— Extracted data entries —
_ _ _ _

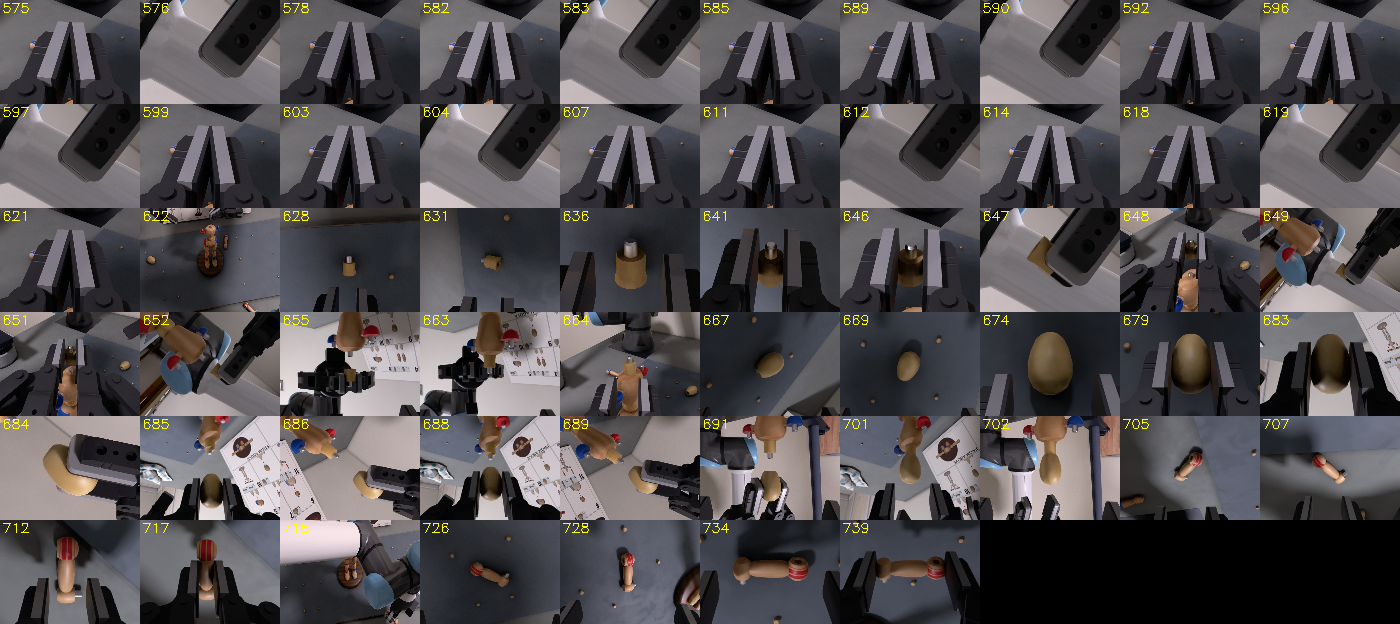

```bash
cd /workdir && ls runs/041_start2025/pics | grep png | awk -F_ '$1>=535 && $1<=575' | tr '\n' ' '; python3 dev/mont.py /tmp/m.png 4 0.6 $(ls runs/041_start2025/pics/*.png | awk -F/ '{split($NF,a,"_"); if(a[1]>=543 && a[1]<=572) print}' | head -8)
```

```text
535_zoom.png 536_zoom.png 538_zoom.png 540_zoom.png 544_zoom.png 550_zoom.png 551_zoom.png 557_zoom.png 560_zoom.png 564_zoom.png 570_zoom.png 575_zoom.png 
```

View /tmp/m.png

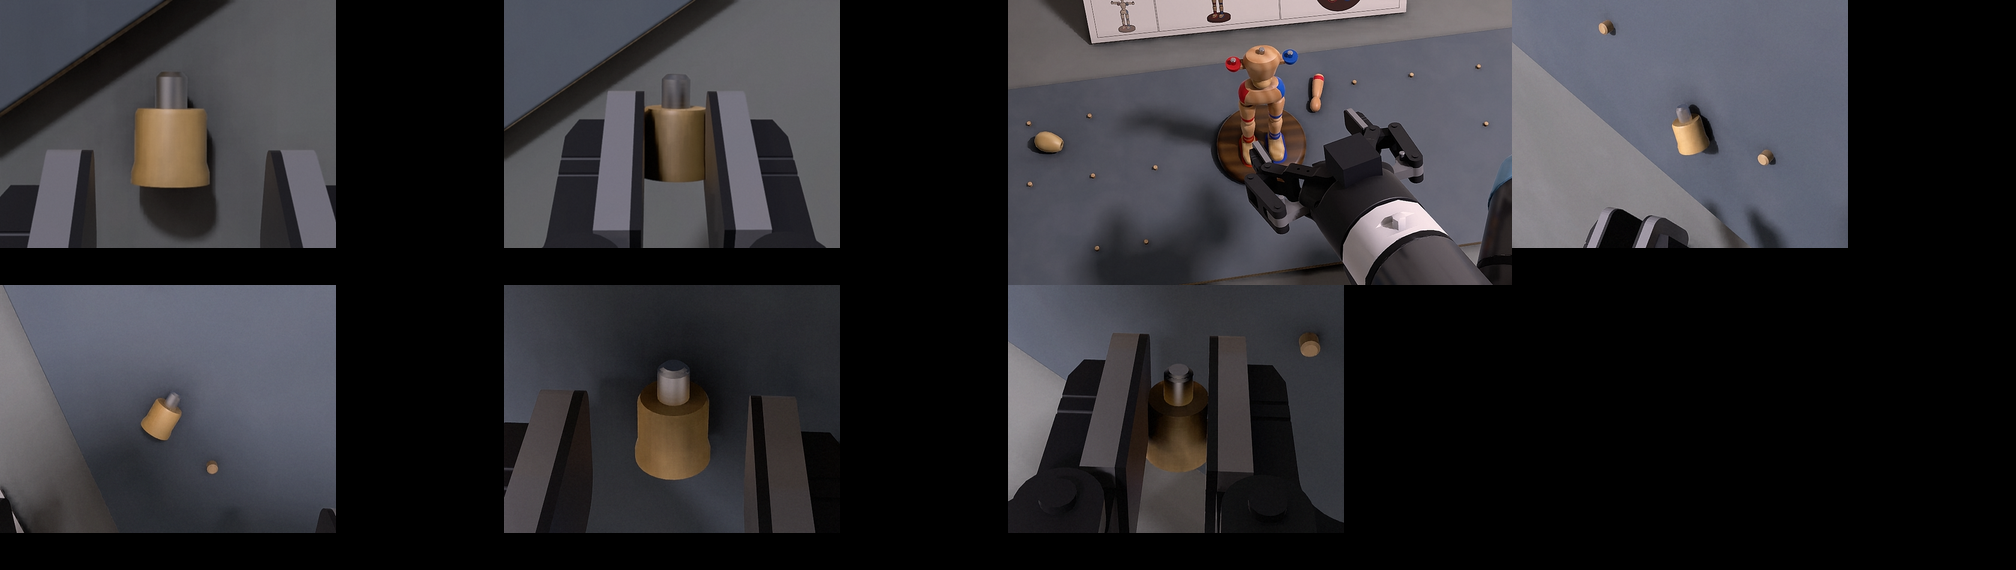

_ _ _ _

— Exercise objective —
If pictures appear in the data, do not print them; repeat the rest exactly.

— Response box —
```bash
cd /workdir && ls runs/041_start2025/pics | grep png | awk -F_ '$1>=535 && $1<=575' | tr '\n' ' '; python3 dev/mont.py /tmp/m.png 4 0.6 $(ls runs/041_start2025/pics/*.png | awk -F/ '{split($NF,a,"_"); if(a[1]>=543 && a[1]<=572) print}' | head -8)
```

```text
535_zoom.png 536_zoom.png 538_zoom.png 540_zoom.png 544_zoom.png 550_zoom.png 551_zoom.png 557_zoom.png 560_zoom.png 564_zoom.png 570_zoom.png 575_zoom.png 
```

View /tmp/m.png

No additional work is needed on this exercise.